The Anchor: 5 ‘must-do’s for the future of radio in India

12 Mar,2012

By Uday Chawla


#1 A level playing field is needed

Under Phase III, content freedom is still severely restricted. Only AIR-provided news capsules can be broadcasted. Current affairs and even sports commentary are restricted. There is no such restriction on print, television or even the internet. The government’s view is that a central monitoring system is needed to be put in place before news on FM is freely allowed. With the process on, early lifting of restrictions should be expected. (Even in Nepal, news on FM is freely allowed.)


#2 DAVP rates should be rationalised

Government advertisement rates need to be equal across all media, but currently they are heavily skewed against FM. For instance, local newspapers are given a rate of Rs.159 per column cm per lakh reach, while for FM it is over 10 times less even for a 10-second spot. There has been a high listenership growth in FM and on an average FM now reaches 70 per cent of populations in metros. In smaller towns it should be higher. The criterion for relative ad rates within a city amongst different FM should be logical and transparent.
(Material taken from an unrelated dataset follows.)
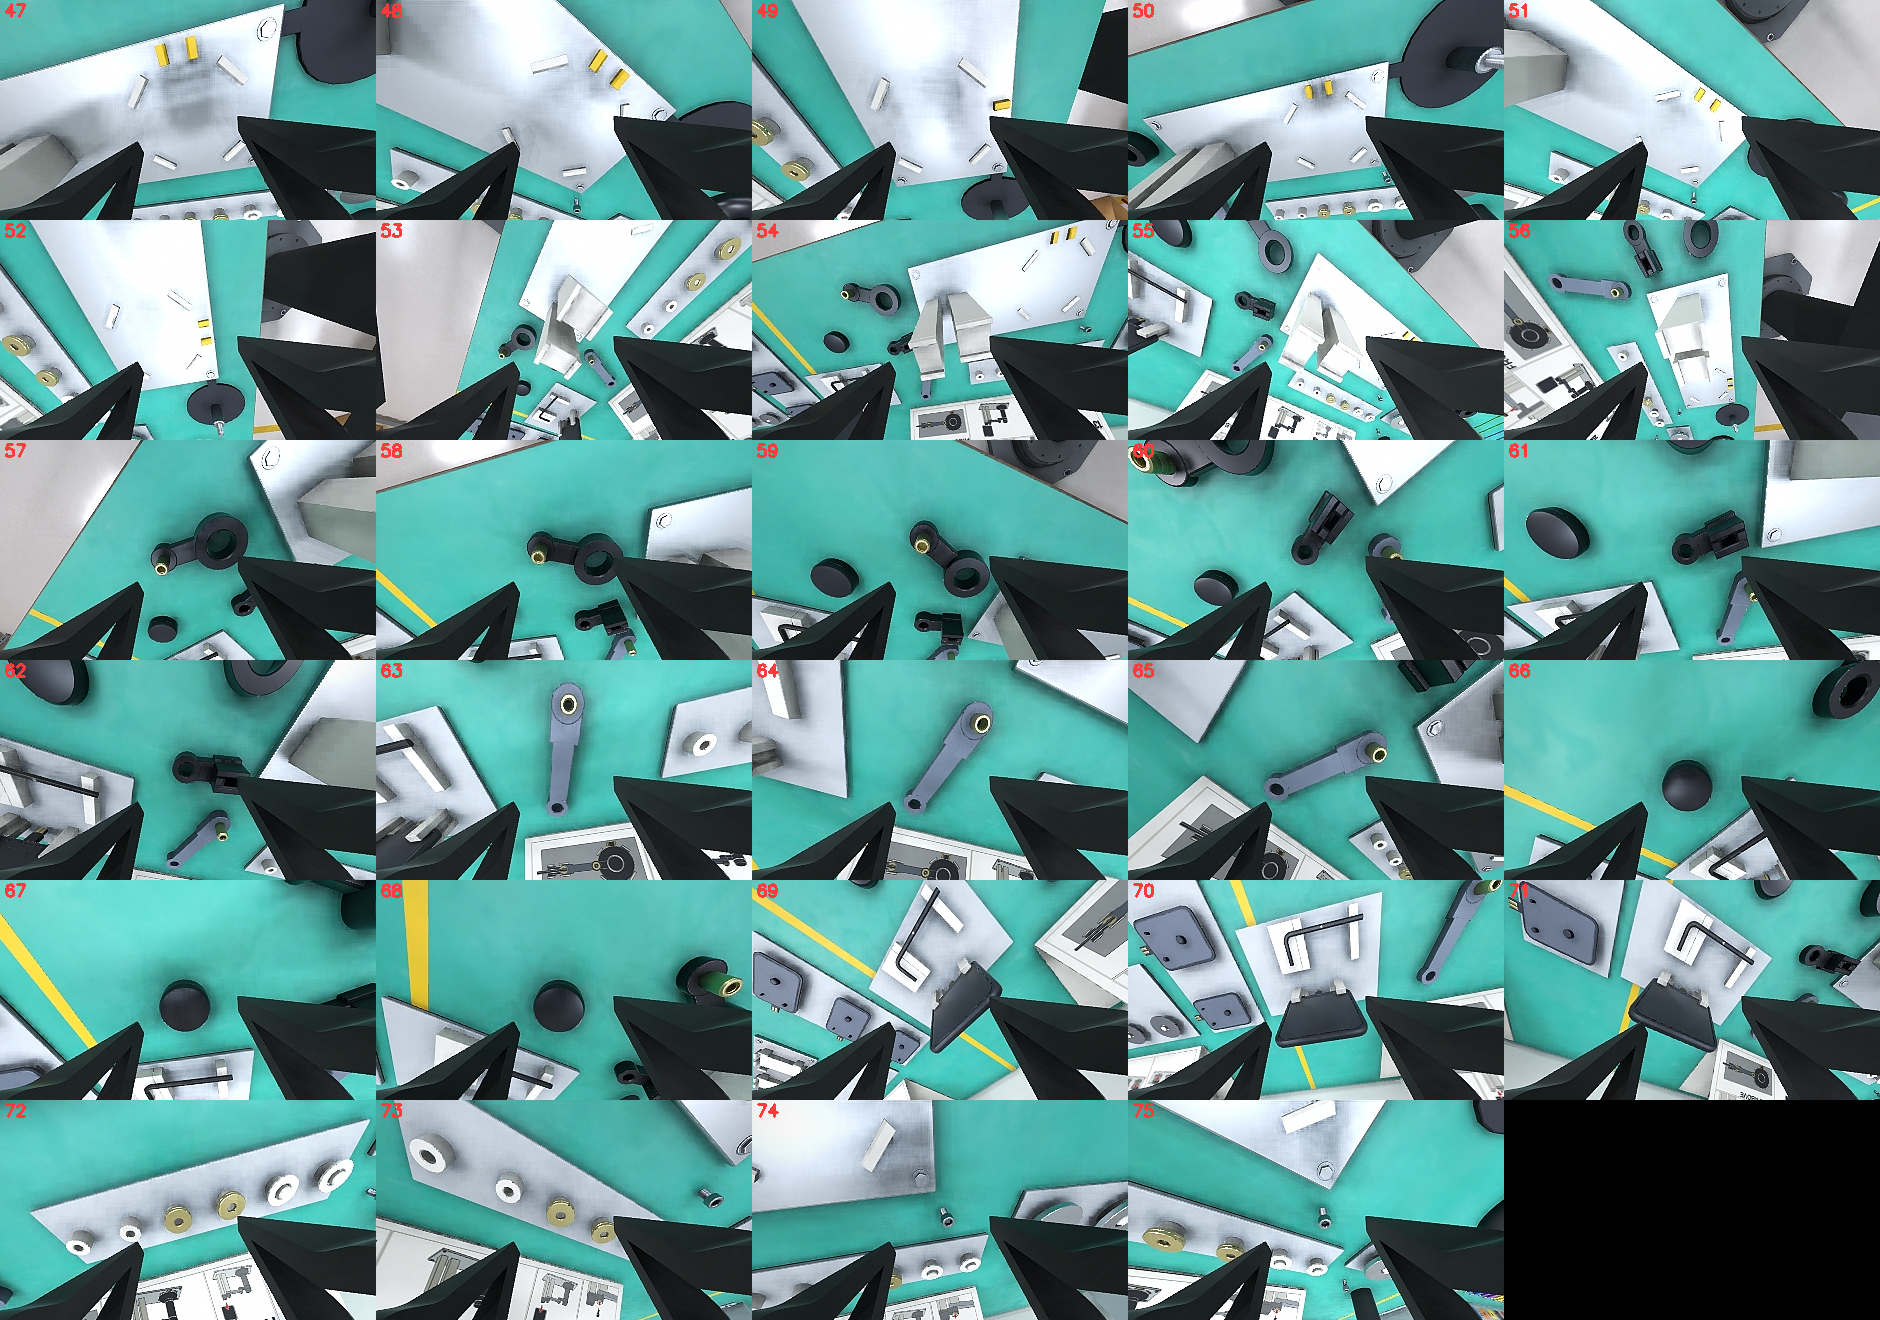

#3 A transparent system for license extension is needed

Under the phase II policy, licenses were issued for 10 years, while under Phase III they will be issued for 15 years. A license period of 10 or15 years, with absolute darkness or renewal parameters, discourages away investors and bankers. Even now, phase II players have no idea on what or when is the license extension criterion, and thus making it extremely difficult for them to raise funds for even FM phase III bidding. The solution therefore lies in having prefixed and transparent extension criteria even at the time of allocation of first licenses.


#4 Developing and regulating human resources

With 800-plus new radio stations to be set up under Phase III, a four-fold increase, there will be a huge demand for radio journalists. Emerged and emerging content freedom means that a more trained and disciplined RJ resource would be required.

I believe content freedom brings greater responsibility on radio and incidents like the Darjeeling violence (caused by a derogatory remark by an RJ) puts national security and unity under risk. Therefore a self-regulatory content code needs to be formulated and implemented.


#5 Building Brand Radio

Currently Brand Radio is not top-of-mind, be it government or shareholders or even advertisers, and this is not because radio has less reach or is less effective than other medium. In fact radio is the only medium that can be simultaneously consumed along with other activities. Besides, it is also the only medium that can reach the most remote areas of the country and I believe that there is an emerging India in smaller cities and towns, which can be opened up through FM.


Uday Chawla is the Secretary General, Association of Radio Operators for India (AROI).